" Pensando nos momentos maus, lembro-me daquela noite triste e chuvosa, que nunca esqueci nem poderei esquecer. Seriam 10 horas da noite. Os pequenos dormiam e eu acabava de ler, na sala, um livro que não me apetecia largar. De repente, alguém bateu à porta. Não era o António, que só voltava do S.N.I. por volta das duas horas da manhã. Era a Ofélia Marques, mulher do Bernardo Marques, a minha vizinha do segundo andar, que vinha molhada, muito abatida e com um ar friorento. Disse-lhe para entrar, levei-a para a sala e ofereci-lhe café que tomou e agradeceu, dizendo-me que era exactamente o que lhe apetecia naquele momento.

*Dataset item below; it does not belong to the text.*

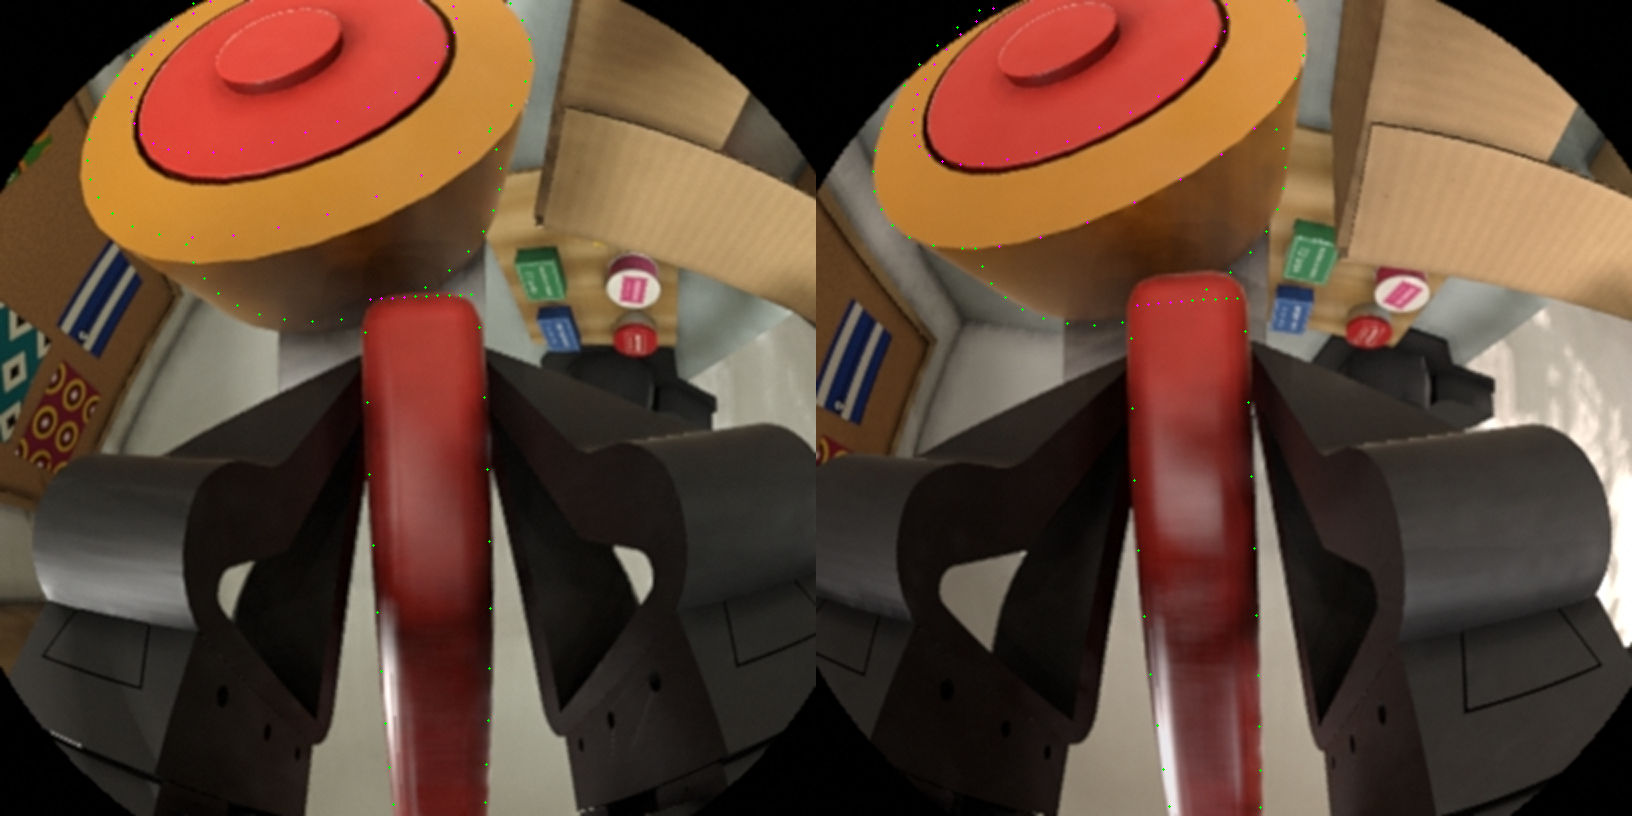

Conversámos de várias coisas, falámos do retrato, que ela estava a pintar, da mulher do Olavo d' Eça Leal, retrato que mais tarde lhe valeu o Prémio Sousa-Cardoso no concurso anual do S.N.I., mas vi perfeitamente que, apesar dos esforços que fazia para parecer natural, estava tensa e com certeza pouco feliz. Por volta das 11 horas despediu-se, dizendo:
- Estou cansada e além disso sei que você costuma deitar-se com as galinhas.
Eu protestei, mas ela insistiu em ir-se embora. Despedimo-nos, fechei a porta, fui deitar-me e adormeci rapidamente, como de costume. Contudo, antes de adormecer, ouvi correr água na casa de banho que ficava por cima da minha e pensei: « A Ofélia vai tomar um banho quente e faz bem porque tinha ar de estar gelada.» No dia seguinte, à hora do costume, por volta das nove, quando me levaram à cama o pequeno-almoço, a Jacinta entrou no meu quarto muito aflita, dizendo repetidas vezes::
- Ai que desgraça, que grande desgraça! A senhora Dona Ofélia morreu!
Fiquei tonta, desmoralizada, e perguntei-lhe:
- O quê?! Quando? Como?
A Jacinta, com muitas pausas e muitas hesitações, acabou por me dizer:
- Foi a Maria que a encontrou. Ela tem as chaves da casa e quando entrou à hora habitual e levou o café à senhora, viu logo que ela estava morta, porque estava gelada e não respirava. -E a Jacinta continuou: - Parece que tomou um banho antes de se deitar, vestiu uma camisa muito bonita e deitou-se com o gato aos pés, como era seu costume.
Eu levantei-me, arranjei-me o mais depressa que pude e fui lá acima para ver se precisavam de mim ou do telefone para alguma coisa. Já lá estavam duas ou três pessoas de família e uma amiga que me disse em voz baixa, quase ao ouvido:
- Matou-se! Tinha um tubo de comprimidos vazio em cima da cama. (...) "
- Fernanda de Castro, Ao Fim da Memória, II vol. , 1939-1987, Editorial Verbo, 1987.
Para a M.R. e para a Ana que me fizeram lembrar desta passagem das memórias de Fernanda de Castro.
4 comentários:
Adorei o excerto! Vou ver se arranjo estas memórias.
Obrigada Luís.
Ana
Obrigada por ter transcrito este pedaço das Memórias. Também as emprestei à mesma pessoa.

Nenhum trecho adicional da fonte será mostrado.